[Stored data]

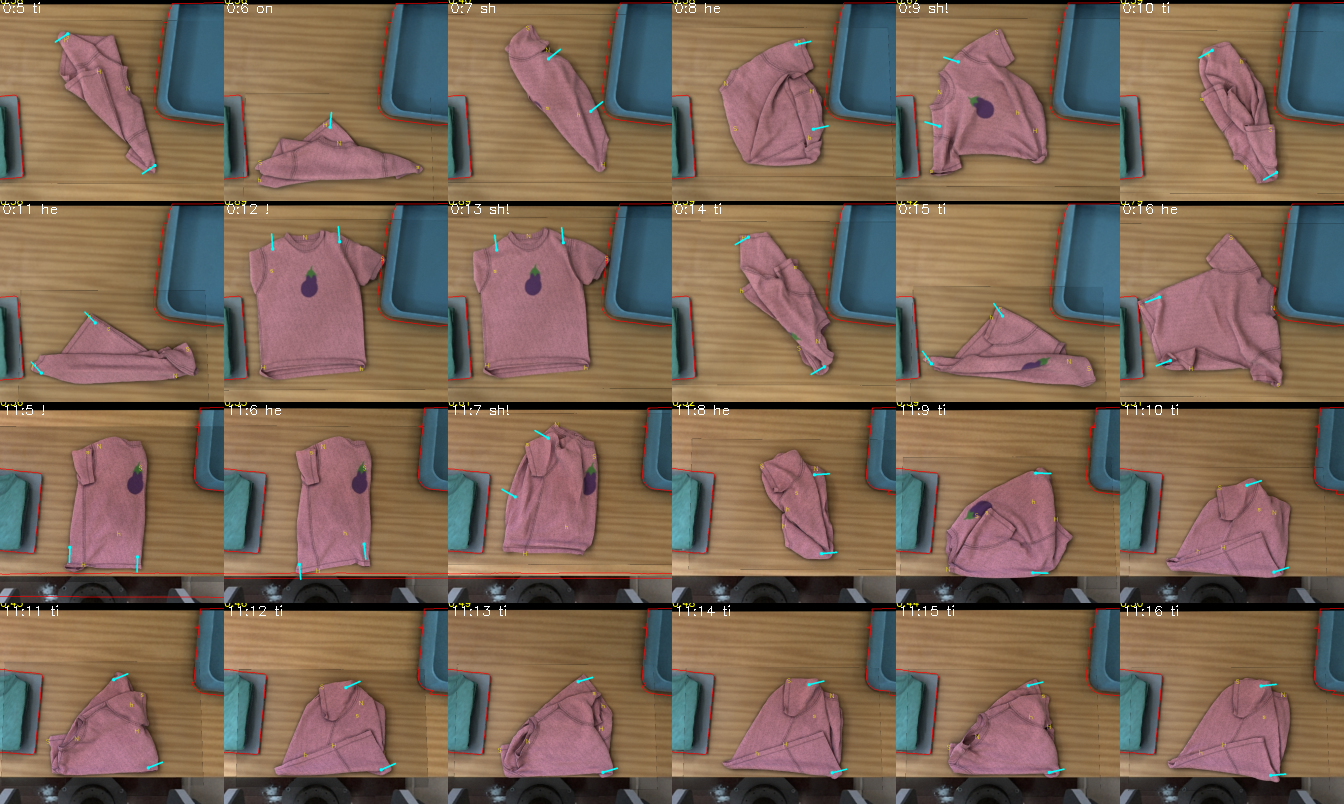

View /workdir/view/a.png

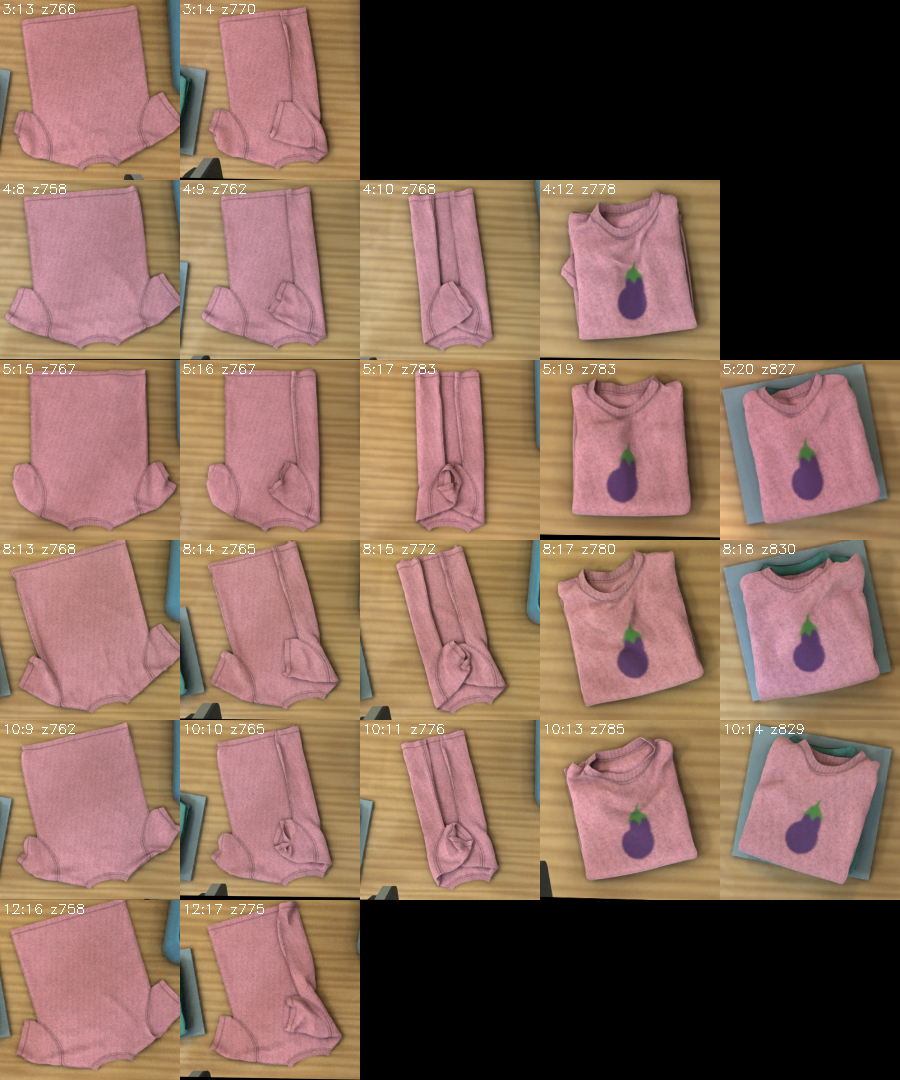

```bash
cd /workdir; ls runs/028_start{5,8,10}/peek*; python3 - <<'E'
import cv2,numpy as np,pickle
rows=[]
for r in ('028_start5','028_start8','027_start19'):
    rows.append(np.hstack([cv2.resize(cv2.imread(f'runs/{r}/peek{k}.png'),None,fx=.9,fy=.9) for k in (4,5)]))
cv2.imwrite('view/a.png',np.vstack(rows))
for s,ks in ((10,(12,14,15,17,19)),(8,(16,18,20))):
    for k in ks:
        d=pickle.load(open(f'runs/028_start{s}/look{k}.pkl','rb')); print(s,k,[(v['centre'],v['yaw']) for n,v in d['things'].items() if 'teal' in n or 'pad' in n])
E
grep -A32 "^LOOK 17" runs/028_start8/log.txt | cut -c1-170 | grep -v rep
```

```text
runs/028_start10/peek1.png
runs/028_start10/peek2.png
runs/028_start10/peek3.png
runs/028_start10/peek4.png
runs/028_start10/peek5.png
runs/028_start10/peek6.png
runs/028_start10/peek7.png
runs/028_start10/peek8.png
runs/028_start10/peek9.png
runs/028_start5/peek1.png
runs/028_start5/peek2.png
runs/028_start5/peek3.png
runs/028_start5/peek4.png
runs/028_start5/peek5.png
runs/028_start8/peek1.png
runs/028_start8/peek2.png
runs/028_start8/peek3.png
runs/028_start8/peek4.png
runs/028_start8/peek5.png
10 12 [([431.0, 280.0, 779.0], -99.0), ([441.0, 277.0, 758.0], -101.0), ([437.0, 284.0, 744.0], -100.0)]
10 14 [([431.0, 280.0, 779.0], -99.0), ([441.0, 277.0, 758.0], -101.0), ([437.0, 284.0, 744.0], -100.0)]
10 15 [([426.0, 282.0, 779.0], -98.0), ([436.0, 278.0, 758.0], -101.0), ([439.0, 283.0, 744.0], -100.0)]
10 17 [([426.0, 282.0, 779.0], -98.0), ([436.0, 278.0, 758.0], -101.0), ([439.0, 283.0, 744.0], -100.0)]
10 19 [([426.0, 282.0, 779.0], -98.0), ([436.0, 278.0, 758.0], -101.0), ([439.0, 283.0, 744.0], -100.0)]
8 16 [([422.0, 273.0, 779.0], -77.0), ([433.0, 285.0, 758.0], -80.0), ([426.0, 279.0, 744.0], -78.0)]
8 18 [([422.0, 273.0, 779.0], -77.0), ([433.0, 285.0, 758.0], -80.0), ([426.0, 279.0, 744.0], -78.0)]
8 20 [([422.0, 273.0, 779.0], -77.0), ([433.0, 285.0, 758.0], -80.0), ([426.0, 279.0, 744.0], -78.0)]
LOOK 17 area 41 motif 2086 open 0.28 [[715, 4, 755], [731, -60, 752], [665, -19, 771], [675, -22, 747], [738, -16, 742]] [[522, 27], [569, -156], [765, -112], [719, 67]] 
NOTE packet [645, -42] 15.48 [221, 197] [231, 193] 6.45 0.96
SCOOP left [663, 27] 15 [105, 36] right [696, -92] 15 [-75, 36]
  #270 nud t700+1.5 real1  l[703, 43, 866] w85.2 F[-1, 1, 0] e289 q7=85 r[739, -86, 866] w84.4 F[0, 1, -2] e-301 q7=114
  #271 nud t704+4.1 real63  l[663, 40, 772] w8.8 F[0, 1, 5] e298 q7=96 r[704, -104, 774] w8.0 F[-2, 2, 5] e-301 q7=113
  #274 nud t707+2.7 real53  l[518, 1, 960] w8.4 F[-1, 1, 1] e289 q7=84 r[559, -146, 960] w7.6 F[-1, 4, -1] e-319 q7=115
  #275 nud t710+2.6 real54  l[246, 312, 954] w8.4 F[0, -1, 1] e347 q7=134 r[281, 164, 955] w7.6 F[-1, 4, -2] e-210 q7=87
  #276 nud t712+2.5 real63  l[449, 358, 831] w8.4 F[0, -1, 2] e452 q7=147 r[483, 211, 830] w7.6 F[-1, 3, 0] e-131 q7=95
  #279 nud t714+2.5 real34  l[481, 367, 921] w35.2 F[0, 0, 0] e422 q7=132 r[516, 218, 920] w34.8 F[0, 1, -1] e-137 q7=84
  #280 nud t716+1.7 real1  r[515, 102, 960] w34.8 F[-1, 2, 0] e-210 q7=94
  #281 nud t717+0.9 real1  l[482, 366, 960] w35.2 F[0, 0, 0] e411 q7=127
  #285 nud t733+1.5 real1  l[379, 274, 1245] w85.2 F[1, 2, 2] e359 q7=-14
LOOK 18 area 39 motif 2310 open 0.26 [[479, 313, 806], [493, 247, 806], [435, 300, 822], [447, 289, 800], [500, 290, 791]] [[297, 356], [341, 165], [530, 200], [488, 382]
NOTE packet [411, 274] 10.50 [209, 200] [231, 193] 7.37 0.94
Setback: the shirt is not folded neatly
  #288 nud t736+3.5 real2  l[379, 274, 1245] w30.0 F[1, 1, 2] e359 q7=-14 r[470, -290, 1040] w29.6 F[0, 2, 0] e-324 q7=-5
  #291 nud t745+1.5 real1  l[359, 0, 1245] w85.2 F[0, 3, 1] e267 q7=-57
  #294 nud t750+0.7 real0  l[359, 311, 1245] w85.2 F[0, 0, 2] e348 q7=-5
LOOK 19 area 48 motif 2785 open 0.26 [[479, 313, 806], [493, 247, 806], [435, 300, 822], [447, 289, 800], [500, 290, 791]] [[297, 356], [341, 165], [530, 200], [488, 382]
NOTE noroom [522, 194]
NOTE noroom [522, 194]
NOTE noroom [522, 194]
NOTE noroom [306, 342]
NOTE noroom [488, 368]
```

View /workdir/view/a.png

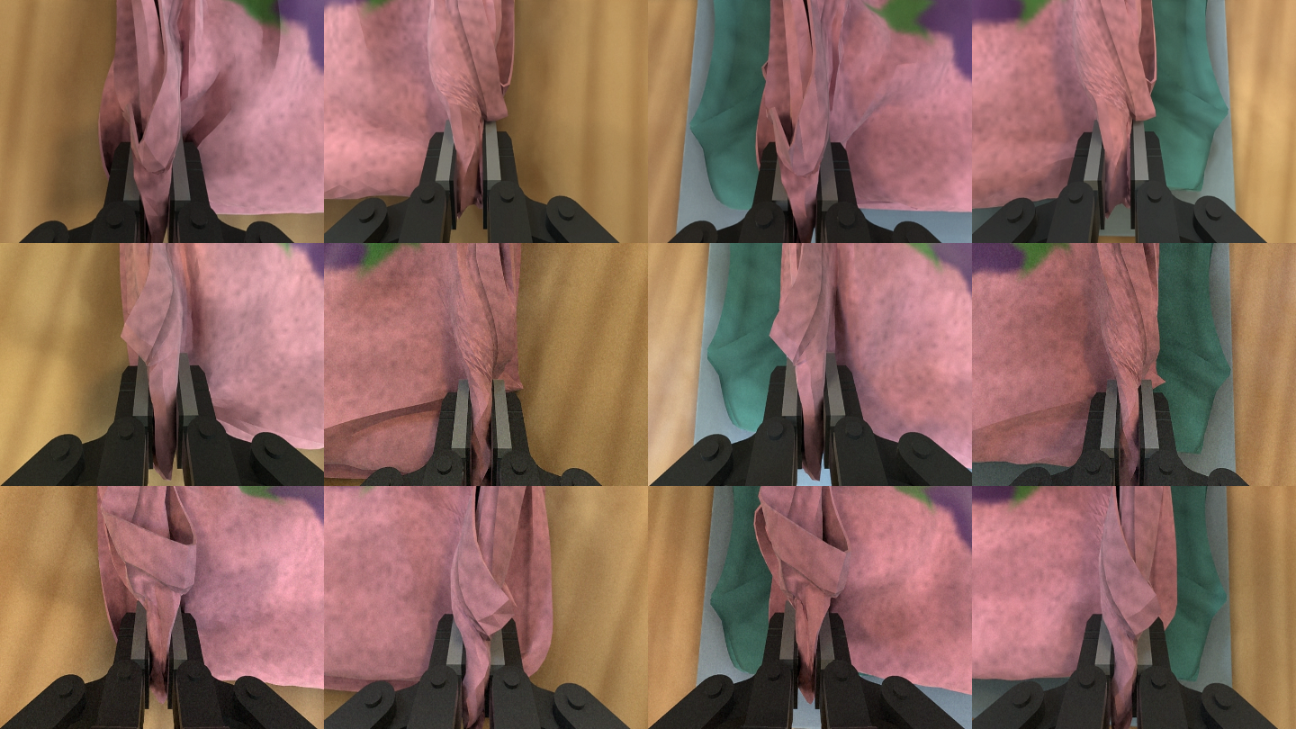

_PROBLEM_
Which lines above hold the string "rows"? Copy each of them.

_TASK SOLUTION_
rows=[]
    rows.append(np.hstack([cv2.resize(cv2.imread(f'runs/{r}/peek{k}.png'),None,fx=.9,fy=.9) for k in (4,5)]))
cv2.imwrite('view/a.png',np.vstack(rows))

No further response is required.